勤快的人家,此時眉開眼笑,交了公糧之後還有不少剩餘,不再愁沒飯吃。
一些人家也就願意出錢買布做衣服,現在交通通訊雖不發達,可縣城裡有不要票的布店的消息,已經傳到了各個鄉鎮。
“我要是有自行車就好了,能多帶點布去鄉下,姐,現在的布特彆好賣。”
秋收過後就該談親事了,不僅要做被子還得買布做新被子,棉布的需求量比的確良還要大。
陸東升一次能拿的貨不多,每次都不夠賣。
“不是讓你坐車去賣嗎,隻要賣得快不差那點車費。”
陸東升抿了抿唇,倔強道:“我就不愛出那錢。”
“摳死你得了,什麼錢該出你不知道啊?”
一旁的猴子忍不住為陸東升辯解,“夏姐,是那些售票員狗眼看人低,看到我們拿貨壓根不給我們上車。”
“猴子!”陸東升嗬斥。
猴子低下頭,滿臉憤憤。
陸夏皺眉:“加錢也不讓嗎?”
陸東升和猴子都沒吭聲。
“說話。

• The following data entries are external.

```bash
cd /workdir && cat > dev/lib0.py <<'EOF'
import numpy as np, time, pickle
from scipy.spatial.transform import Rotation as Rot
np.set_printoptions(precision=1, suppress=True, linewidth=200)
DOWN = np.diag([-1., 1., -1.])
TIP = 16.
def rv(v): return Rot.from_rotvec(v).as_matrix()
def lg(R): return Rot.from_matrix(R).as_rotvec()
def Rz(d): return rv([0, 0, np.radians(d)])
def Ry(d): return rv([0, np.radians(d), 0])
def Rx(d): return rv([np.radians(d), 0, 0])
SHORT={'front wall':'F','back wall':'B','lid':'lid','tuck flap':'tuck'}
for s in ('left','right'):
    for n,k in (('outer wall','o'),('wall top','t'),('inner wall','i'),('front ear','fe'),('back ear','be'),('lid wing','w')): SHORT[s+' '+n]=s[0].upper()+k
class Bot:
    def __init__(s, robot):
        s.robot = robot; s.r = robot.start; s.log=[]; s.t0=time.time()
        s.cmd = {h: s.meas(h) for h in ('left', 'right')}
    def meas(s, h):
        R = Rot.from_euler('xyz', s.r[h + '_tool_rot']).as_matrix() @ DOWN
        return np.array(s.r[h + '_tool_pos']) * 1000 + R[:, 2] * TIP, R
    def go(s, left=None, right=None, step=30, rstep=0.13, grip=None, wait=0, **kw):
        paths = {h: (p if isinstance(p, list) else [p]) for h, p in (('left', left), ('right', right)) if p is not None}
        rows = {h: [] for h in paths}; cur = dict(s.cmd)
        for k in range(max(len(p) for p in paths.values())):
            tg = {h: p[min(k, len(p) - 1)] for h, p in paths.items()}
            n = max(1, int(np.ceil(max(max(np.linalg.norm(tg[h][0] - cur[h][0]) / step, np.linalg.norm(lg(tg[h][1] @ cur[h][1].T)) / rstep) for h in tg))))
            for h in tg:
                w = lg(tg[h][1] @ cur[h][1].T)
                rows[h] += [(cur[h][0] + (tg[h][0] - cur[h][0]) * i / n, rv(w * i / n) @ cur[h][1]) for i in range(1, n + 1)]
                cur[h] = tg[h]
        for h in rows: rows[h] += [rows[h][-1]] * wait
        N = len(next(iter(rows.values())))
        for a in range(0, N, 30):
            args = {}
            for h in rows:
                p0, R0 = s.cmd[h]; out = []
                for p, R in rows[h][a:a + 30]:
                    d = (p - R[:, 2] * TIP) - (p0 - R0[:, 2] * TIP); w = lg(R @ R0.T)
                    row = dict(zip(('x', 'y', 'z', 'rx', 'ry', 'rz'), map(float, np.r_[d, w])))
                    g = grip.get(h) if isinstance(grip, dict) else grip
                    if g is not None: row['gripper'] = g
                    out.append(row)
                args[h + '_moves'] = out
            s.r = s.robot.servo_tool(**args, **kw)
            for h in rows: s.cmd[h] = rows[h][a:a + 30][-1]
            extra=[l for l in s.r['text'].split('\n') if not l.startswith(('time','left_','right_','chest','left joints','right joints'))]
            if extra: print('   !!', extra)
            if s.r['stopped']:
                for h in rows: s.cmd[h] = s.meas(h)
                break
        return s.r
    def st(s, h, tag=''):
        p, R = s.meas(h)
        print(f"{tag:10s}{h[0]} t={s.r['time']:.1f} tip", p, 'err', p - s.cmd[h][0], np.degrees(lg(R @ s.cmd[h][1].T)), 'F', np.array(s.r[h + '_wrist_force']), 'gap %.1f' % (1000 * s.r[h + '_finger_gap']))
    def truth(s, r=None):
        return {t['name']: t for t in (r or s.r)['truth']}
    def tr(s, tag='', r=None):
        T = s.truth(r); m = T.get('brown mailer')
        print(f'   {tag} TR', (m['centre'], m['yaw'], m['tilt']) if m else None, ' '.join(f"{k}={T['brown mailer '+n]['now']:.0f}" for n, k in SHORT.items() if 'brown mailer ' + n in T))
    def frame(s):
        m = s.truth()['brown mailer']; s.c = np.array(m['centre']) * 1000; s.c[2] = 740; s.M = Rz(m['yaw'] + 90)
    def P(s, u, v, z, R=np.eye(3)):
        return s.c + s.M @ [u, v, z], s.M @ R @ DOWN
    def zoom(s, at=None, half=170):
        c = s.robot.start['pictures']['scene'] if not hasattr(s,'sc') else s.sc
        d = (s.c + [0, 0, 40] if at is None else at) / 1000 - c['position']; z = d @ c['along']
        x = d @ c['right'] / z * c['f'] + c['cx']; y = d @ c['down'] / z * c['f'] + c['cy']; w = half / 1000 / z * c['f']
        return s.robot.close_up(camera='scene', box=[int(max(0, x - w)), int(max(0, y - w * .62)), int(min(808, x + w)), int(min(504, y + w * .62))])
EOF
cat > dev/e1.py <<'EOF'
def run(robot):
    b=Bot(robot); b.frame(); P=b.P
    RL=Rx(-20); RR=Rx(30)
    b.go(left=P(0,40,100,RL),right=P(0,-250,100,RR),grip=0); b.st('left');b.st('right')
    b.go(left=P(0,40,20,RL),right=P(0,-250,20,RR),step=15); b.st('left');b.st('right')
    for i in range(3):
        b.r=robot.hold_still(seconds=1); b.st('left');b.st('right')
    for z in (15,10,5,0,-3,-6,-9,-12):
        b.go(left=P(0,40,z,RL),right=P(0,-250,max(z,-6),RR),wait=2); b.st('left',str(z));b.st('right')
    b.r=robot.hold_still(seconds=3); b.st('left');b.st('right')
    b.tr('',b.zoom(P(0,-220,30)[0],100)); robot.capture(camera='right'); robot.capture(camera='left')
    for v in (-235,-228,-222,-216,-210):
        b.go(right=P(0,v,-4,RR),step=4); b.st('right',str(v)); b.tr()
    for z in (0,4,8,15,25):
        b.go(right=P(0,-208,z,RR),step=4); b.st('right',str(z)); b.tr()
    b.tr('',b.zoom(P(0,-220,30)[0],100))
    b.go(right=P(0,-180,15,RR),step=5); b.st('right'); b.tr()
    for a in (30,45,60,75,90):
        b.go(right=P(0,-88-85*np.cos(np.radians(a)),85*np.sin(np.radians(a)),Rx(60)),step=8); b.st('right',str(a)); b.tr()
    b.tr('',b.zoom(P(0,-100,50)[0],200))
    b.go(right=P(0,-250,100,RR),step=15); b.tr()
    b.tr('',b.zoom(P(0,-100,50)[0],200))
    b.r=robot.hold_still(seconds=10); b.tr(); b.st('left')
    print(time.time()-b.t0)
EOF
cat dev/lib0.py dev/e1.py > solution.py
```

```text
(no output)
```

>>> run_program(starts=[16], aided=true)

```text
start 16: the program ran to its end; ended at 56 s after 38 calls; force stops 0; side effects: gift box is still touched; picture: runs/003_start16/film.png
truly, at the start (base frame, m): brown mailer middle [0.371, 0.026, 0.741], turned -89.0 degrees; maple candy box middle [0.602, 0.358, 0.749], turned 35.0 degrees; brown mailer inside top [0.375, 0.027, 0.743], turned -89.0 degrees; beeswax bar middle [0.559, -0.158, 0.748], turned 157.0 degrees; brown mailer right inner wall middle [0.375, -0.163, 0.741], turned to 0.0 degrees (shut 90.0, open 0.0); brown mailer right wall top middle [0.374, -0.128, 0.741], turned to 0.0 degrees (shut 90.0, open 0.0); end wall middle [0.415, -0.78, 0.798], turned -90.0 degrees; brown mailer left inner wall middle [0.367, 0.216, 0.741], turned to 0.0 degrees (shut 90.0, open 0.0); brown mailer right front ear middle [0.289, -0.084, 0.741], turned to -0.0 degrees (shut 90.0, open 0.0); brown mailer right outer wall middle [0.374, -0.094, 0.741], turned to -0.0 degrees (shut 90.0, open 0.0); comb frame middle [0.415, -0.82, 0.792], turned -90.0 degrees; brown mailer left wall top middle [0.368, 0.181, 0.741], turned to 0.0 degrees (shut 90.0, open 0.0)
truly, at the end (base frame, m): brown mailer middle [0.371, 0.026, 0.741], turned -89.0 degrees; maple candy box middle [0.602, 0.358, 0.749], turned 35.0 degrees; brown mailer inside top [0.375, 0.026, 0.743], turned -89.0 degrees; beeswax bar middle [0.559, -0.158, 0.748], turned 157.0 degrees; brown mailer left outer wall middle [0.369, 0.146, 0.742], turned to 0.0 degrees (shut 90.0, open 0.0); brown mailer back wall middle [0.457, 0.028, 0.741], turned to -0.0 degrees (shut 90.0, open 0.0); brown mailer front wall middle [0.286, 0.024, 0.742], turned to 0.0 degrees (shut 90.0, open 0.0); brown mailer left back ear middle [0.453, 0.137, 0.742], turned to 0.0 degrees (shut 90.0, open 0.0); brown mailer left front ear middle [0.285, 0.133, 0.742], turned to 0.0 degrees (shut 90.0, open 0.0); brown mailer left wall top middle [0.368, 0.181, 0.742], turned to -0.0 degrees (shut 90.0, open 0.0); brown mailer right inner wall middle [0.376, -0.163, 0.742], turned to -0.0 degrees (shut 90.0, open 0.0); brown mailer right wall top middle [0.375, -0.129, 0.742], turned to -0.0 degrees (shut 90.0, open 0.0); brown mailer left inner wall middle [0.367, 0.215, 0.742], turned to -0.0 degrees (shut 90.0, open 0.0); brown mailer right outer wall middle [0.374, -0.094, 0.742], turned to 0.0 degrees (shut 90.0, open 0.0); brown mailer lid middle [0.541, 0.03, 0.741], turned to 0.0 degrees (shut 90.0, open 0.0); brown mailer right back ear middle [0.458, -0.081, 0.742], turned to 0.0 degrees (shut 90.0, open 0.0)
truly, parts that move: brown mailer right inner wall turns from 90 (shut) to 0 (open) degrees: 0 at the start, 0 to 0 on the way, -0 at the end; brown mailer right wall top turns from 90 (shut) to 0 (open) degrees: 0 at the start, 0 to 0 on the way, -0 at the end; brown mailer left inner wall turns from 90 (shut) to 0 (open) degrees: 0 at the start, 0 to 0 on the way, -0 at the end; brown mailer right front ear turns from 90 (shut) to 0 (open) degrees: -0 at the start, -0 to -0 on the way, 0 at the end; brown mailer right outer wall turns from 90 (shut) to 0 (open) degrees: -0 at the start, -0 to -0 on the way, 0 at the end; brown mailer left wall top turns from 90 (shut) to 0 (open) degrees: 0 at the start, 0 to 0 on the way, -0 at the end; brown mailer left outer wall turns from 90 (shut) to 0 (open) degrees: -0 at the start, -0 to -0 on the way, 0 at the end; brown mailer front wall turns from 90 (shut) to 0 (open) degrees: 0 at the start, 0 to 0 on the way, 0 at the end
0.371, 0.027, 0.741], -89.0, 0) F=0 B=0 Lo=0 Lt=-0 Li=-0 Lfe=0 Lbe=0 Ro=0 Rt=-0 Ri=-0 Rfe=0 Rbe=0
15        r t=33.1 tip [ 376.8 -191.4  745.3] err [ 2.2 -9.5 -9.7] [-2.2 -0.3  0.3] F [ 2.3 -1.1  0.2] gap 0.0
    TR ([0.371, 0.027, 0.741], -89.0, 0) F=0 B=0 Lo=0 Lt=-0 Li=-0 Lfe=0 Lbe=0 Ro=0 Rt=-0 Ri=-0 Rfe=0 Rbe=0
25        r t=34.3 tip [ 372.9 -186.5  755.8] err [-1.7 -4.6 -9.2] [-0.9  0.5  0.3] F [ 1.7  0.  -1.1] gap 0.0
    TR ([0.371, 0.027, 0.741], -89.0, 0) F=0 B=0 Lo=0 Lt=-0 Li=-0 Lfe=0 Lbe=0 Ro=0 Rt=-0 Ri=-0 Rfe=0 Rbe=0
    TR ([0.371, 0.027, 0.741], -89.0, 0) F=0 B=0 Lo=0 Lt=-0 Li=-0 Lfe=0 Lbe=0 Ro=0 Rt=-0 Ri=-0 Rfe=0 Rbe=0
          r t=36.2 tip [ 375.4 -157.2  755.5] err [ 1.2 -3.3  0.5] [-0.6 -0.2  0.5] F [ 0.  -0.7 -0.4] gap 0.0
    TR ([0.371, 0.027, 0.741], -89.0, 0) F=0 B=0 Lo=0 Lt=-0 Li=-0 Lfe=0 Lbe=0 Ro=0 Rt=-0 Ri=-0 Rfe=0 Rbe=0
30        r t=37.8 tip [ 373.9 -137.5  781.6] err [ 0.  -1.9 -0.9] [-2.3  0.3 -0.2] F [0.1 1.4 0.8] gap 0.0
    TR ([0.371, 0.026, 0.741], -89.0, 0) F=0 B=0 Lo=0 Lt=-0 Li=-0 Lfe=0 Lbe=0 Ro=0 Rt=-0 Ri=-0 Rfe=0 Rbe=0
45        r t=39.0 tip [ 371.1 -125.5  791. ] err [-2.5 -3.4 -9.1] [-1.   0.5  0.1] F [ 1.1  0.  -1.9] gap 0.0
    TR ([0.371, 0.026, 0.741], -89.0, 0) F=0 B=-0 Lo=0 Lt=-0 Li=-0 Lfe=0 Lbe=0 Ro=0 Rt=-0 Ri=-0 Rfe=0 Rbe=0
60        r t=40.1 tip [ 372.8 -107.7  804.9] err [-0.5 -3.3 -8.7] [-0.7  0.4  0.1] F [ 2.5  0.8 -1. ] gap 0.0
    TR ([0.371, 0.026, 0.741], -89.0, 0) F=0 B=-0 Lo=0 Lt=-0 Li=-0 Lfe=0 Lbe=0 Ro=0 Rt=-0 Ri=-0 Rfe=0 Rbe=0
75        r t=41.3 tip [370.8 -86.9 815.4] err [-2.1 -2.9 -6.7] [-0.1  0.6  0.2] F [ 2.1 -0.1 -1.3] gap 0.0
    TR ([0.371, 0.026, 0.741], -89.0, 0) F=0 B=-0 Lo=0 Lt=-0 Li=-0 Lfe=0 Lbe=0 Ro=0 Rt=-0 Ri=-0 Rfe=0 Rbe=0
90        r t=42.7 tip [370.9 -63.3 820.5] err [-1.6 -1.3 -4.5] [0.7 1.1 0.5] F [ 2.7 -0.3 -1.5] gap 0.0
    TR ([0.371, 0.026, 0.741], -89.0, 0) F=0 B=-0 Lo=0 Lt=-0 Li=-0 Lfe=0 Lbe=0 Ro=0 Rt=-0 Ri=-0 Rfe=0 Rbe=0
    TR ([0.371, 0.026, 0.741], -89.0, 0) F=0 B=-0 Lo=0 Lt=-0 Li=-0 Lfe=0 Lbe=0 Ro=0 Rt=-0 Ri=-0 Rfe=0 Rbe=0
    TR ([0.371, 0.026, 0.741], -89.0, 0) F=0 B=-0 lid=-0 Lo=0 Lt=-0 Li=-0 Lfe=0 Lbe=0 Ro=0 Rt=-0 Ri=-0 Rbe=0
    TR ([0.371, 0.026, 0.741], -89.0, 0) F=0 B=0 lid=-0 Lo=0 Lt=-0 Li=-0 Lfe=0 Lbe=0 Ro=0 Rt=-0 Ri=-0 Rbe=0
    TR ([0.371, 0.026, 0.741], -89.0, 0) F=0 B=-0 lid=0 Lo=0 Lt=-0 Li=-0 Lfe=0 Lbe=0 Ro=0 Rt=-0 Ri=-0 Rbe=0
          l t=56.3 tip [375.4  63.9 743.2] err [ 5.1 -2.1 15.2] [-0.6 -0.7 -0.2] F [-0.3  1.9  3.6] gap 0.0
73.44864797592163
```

”陸夏沉聲,“你們不說我,自己也會去問。”
“我說了我多交一個人的錢,他們就是不讓。要不是猴子攔著,我早就跟他們乾架了。”
猴子憤憤不平:“夏姐,那些人就是故意針對我們的。彆人也拿了很多貨上車,也沒人說什麼,偏偏就瞧不慣我們。”